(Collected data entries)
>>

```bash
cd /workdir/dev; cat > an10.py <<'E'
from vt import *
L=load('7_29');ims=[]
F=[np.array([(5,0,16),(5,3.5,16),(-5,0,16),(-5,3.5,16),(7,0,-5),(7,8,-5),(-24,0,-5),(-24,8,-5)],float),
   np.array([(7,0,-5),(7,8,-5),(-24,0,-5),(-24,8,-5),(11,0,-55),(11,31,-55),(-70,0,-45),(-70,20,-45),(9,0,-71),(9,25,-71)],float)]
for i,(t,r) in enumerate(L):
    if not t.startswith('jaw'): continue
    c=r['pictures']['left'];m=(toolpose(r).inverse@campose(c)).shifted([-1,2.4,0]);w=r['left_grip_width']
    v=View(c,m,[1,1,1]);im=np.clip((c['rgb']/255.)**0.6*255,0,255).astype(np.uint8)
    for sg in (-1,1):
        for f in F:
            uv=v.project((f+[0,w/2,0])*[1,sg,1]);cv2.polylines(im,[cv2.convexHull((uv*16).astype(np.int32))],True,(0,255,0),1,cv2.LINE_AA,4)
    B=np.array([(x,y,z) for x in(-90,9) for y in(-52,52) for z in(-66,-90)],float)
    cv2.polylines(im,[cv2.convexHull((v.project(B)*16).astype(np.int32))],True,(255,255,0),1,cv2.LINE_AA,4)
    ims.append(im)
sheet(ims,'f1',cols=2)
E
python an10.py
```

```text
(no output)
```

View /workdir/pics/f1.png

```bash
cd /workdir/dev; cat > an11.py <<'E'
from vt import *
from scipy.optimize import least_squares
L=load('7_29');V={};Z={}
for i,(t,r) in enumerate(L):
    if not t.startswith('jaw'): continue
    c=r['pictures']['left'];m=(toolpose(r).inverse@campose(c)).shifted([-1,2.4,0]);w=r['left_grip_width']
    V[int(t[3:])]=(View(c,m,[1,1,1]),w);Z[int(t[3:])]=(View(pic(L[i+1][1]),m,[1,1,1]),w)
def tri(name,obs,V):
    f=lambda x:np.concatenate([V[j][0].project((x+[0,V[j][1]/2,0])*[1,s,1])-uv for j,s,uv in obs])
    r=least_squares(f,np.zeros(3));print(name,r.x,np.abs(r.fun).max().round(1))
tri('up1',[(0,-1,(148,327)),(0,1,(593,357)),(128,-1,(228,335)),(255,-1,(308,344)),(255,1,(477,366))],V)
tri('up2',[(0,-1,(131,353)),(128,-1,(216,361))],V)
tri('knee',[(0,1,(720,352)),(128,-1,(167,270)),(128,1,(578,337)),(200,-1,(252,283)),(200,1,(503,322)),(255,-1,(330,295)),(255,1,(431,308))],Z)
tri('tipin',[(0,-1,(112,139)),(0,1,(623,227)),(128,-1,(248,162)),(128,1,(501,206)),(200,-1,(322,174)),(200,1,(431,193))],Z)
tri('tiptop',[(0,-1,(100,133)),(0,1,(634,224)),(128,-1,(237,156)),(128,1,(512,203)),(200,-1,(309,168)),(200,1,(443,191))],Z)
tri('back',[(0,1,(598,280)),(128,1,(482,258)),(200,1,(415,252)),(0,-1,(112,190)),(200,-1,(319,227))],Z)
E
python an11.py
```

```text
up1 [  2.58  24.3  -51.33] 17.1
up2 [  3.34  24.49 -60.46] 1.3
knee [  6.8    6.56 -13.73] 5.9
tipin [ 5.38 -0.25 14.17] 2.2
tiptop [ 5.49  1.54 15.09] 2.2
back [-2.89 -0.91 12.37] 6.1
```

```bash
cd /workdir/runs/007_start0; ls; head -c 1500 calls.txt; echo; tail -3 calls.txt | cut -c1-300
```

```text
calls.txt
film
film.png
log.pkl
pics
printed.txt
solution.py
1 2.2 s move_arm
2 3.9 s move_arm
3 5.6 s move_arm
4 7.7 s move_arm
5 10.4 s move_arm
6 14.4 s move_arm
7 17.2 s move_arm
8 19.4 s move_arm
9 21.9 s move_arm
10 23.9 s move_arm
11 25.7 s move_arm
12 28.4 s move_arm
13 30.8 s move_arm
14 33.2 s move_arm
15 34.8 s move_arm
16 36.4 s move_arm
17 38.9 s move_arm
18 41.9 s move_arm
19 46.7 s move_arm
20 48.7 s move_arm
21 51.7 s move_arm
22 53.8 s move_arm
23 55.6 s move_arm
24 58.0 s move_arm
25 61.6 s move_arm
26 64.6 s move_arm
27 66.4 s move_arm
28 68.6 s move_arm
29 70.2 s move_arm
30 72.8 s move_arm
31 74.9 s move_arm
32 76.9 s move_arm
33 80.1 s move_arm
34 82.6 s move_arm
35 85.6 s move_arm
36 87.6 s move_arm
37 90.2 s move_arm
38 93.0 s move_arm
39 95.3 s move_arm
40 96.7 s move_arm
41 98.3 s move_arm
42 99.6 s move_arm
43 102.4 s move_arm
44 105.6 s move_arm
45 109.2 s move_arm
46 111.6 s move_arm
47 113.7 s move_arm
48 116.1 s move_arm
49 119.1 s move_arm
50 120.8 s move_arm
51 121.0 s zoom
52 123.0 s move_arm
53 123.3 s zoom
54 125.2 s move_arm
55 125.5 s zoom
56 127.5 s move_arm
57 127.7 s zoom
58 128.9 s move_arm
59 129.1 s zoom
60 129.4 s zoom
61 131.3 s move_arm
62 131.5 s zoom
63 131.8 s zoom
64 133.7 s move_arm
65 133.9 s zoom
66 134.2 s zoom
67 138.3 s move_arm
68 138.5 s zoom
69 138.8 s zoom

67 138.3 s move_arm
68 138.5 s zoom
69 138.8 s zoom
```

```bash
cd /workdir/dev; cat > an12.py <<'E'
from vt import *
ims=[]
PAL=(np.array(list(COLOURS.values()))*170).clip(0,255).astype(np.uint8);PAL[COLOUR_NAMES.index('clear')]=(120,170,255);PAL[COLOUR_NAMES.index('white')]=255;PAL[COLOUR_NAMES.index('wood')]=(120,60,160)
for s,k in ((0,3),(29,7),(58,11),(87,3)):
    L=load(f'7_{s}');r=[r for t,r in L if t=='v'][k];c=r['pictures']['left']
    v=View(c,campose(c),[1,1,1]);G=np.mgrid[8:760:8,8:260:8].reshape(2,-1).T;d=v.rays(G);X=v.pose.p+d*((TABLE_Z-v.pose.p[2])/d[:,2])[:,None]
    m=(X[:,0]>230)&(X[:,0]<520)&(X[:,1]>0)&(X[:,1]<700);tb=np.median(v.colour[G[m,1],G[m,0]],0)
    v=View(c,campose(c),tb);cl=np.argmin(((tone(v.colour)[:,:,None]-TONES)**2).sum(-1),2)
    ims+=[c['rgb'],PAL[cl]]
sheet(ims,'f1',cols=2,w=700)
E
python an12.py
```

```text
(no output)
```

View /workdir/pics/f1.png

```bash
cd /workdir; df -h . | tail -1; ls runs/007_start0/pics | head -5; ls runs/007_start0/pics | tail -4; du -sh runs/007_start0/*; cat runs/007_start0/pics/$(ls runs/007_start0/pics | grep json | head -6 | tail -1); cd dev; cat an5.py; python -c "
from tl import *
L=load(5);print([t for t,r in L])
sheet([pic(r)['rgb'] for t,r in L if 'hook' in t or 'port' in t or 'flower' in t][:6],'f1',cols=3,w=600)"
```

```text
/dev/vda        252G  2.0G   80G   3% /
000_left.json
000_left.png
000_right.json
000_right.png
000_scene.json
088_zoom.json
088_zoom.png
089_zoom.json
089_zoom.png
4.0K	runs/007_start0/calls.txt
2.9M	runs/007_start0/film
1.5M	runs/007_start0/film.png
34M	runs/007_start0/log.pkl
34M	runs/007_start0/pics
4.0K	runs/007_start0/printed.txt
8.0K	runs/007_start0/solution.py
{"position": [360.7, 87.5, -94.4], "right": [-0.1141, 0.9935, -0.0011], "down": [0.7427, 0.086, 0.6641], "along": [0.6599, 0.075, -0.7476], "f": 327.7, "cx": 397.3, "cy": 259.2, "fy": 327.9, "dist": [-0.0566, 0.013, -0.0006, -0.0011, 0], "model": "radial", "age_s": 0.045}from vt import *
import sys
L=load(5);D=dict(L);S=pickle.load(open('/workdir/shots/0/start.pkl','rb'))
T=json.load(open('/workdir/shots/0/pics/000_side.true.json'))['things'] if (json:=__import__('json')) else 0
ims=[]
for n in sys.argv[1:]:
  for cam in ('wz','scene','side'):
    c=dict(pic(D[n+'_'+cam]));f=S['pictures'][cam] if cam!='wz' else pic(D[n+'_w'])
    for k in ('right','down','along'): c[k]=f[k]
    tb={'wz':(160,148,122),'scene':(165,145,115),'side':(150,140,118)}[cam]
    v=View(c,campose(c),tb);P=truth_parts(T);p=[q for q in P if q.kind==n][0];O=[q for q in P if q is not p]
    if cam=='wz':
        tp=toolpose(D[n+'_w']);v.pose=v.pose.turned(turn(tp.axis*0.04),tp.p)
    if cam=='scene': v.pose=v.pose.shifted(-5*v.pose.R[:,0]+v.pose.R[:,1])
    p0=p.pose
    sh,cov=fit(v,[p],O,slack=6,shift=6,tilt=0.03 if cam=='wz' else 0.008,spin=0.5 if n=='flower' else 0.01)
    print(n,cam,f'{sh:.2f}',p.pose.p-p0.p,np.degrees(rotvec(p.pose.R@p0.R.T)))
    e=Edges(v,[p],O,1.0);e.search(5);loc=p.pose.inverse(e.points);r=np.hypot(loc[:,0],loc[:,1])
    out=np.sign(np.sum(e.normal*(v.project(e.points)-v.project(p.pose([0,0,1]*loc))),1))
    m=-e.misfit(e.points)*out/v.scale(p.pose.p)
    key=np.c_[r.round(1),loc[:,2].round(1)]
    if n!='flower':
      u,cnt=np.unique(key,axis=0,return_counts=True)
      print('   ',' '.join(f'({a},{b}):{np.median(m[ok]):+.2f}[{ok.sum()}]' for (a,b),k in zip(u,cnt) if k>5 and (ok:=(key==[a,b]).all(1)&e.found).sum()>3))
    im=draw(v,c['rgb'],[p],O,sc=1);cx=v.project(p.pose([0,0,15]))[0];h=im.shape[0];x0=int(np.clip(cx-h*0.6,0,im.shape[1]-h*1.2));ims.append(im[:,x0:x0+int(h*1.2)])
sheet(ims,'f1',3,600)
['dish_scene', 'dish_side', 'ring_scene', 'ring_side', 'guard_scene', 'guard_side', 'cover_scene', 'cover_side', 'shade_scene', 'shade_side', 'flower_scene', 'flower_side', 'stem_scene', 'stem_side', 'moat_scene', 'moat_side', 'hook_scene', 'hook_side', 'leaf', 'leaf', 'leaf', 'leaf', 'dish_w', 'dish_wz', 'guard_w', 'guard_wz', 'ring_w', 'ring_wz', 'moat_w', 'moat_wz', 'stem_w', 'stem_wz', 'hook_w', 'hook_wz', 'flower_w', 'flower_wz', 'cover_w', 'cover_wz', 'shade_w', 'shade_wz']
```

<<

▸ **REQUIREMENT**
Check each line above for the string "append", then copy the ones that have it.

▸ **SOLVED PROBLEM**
    ims.append(im)
    im=draw(v,c['rgb'],[p],O,sc=1);cx=v.project(p.pose([0,0,15]))[0];h=im.shape[0];x0=int(np.clip(cx-h*0.6,0,im.shape[1]-h*1.2));ims.append(im[:,x0:x0+int(h*1.2)])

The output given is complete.